1

Windows 10's startup is painful on an older PC like mine. I have a AMD fx8120 on a Sata2 AM3 motherboard with a regular sata2 1tb spinning hard disk. I need to wait 10-15 minutes after logging on before I can click the mouse because of windows horrible startup time. I don't mind that the disk is laggy most of the time (disk-intensive apps like docker and wsl2 are unacceptably slow however) but its unusual that it so slow for so long every single day only at startup and then it's absolutely fine. I'm sure it's probably one of the core windows services I can probably live without, just don't know how to find out which one. I have disabled all startup apps, and it is just as slow in any of the three local profiles I have on this machine.

I realise that other posts say all the same ideas (I've followed every step in every guide) all come back to the same conclusion of swapping out the hard disk for a ssd, but at this time I can't afford to buy a newspaper let alone a SSD, and amazon/ebay both take 2 full months to deliver anything. I've disabled the garbage windows search that I never use, the 'sysmain' service, mucked about with ahci settings, etc. How do I log to a meaningful file the disk process usage over the first 10 minutes after a logon?

frumbert
  • 997
  • 2
  • 10
  • 19
  • Defragmenting the disk could help a bit. – davidgo Oct 04 '20 at 04:28
  • Stop shutting your computer down. Windows can run for days or weeks without reboots. Use standby or hibernate if you have to. – Appleoddity Oct 04 '20 at 04:43
  • The main task after a full restart that uses so much HDD I/O is a (very necessary) "brief" virus scan. As others state, use *hibernation* or *sleep* for quicker restarts. Alternatively, other operating systems often reboot *much* faster, particularly on older PC's. On one laptop, I find a full reboot in Windows takes ~7 minutes to finish scan and get up to speed; on that laptop, Ubuntu boots in ~1.5 minutes, without need for virus scan. – DrMoishe Pippik Oct 04 '20 at 05:16
  • You should also check your hard disk for errors with your favourite SMART program. – DavidPostill Oct 04 '20 at 09:23
  • 1
    Also, manufacturers save money (lowers your purchase cost) by using slow hard drives. If that is the case, you can follow the earlier advice to suspend overnight but perhaps stick with suspend and not hibernate as some computers do not restart properly from hibernate. I use suspend successfully. – John Oct 04 '20 at 11:41
  • How much installed memory do you have? – Moab Oct 04 '20 at 13:58
  • Seagate make rubbish hard drives. They always fail. Check if your hard drive is made by Seagate in Device Manager. – desbest Oct 25 '20 at 23:23

1 Answers1

0

Your disk should automatically de-fragment the drive at least once a week, if not everyday. Considering your budget constraints, hibernation/suspend would be your best option.

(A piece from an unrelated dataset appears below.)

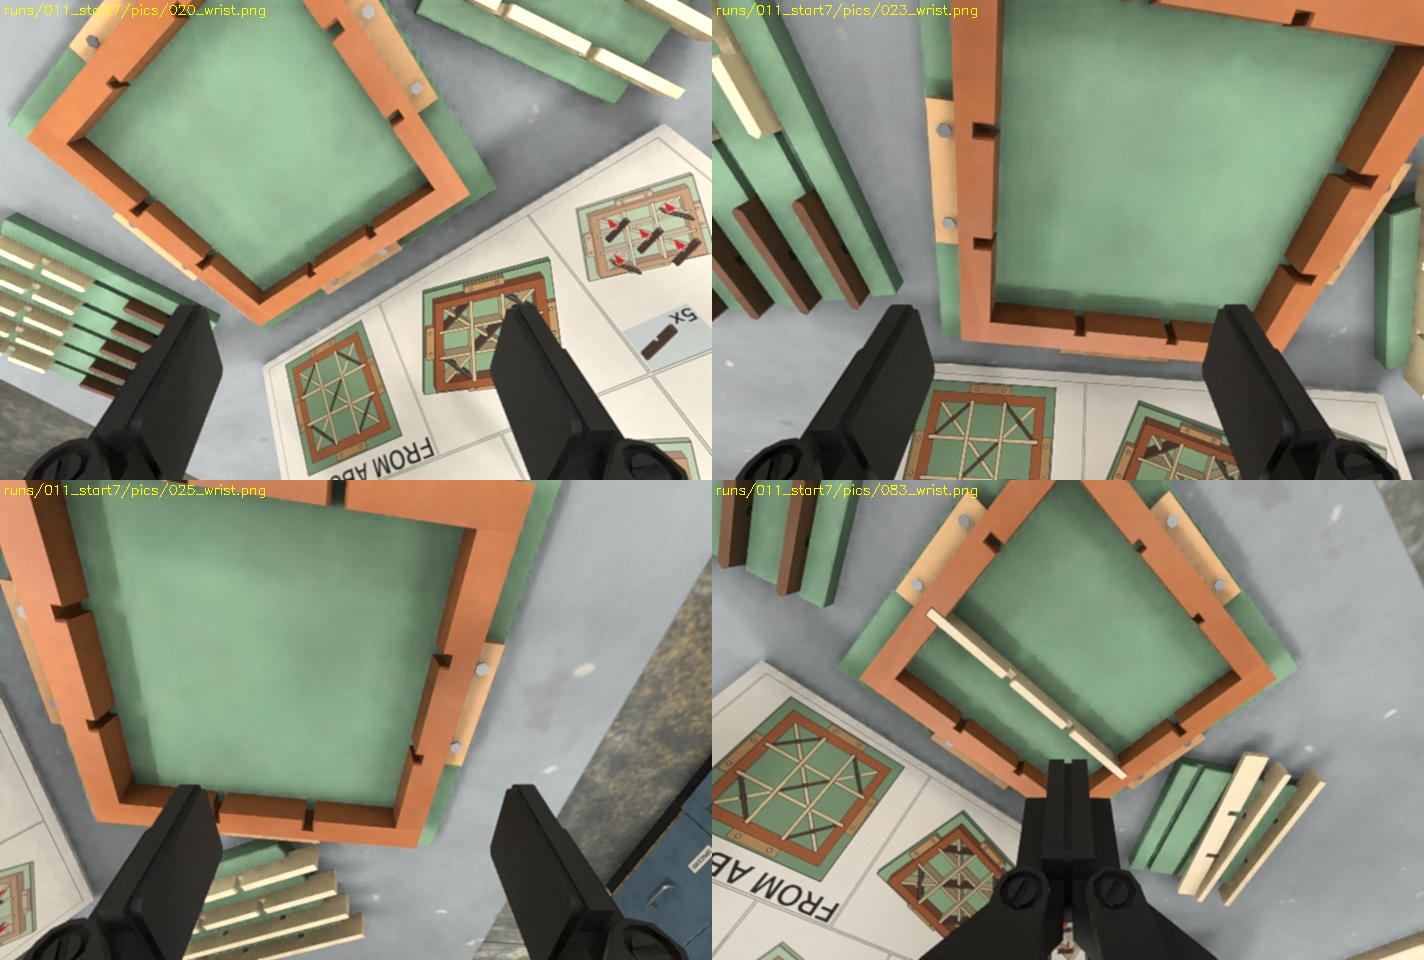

If you wanted to dive into it:

Open task manager > processes > performance tab > click the "Disk" > right click on the most used process and select "Details". that should take you directly to the process/service that is causing all the trouble. I would check again a few hours later and see if the same process/service is the culprit, you could upload a photo and I might be able to find more information for you.

I hope this is helpful, if not, I apologize.